80. The method according to any one of claims 73 to 79, wherein step (b) is to maintain the first mixture at a temperature of 45°C for about 1 hour, then cool the first mixture to a temperature of 40°C and maintain the first mixture at a temperature of 40°C for about 1 hour, then cool the first mixture to a temperature of 5°C and maintain the first mixture at a temperature of 5°C for about 1 hour to obtain a second mixture.

81. The method according to any one of claims 73 to 80, wherein step (c) is to heat the second mixture to a temperature of 50°C, maintain the second mixture at a temperature of 50°C for about 3 hours, then cool the second mixture to a temperature of 45°C, maintain the second mixture at a temperature of 45°C for about 1 hour, then cool the second mixture to a temperature of 40°C, maintain the second mixture at a temperature of 40°C for about 1 hour, then cool the second mixture to a temperature of 5°C, maintain the second mixture at a temperature of 5°C for about 1 hour to obtain a third mixture.
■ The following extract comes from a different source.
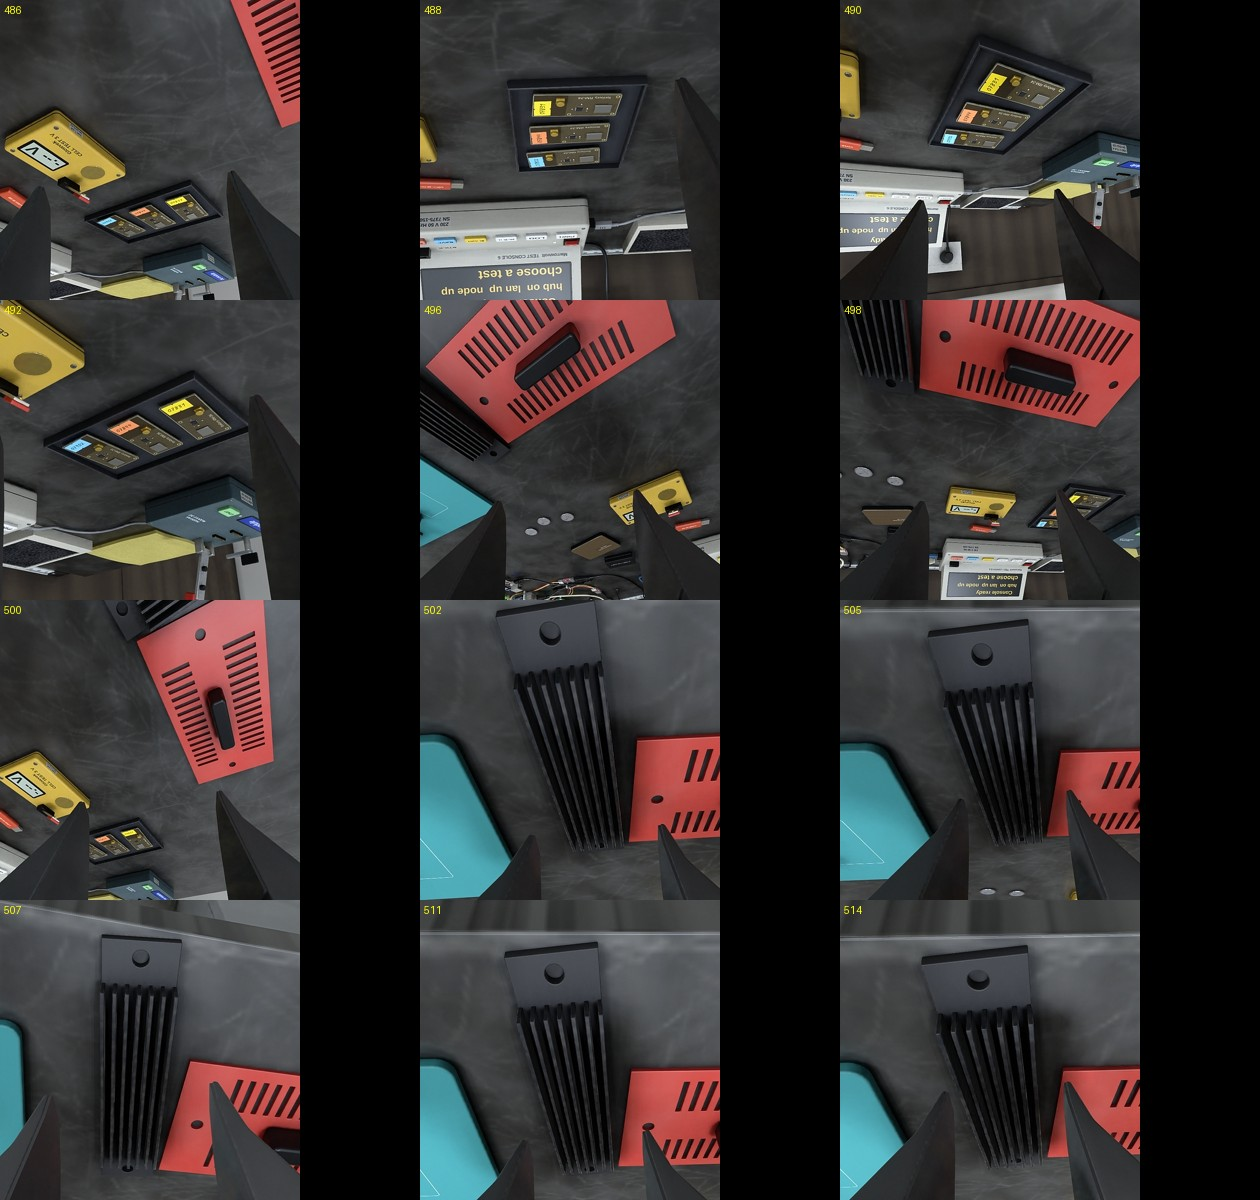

82. The method according to any one of claims 73 to 81, wherein step (d) is to heat the third mixture to a temperature of 50°C, maintain the third mixture at a temperature of 50°C for about 3 hours, then cool the third mixture to a temperature of 45°C, maintain the third mixture at a temperature of 45°C for about 1 hour, then cool the third mixture to a temperature of 40°C, maintain the third mixture at a temperature of 40°C for about 1 hour, then cool the third mixture to a temperature of 5°C, maintain the third mixture at a temperature of 5°C for about 1 hour to obtain a crystallized mixture.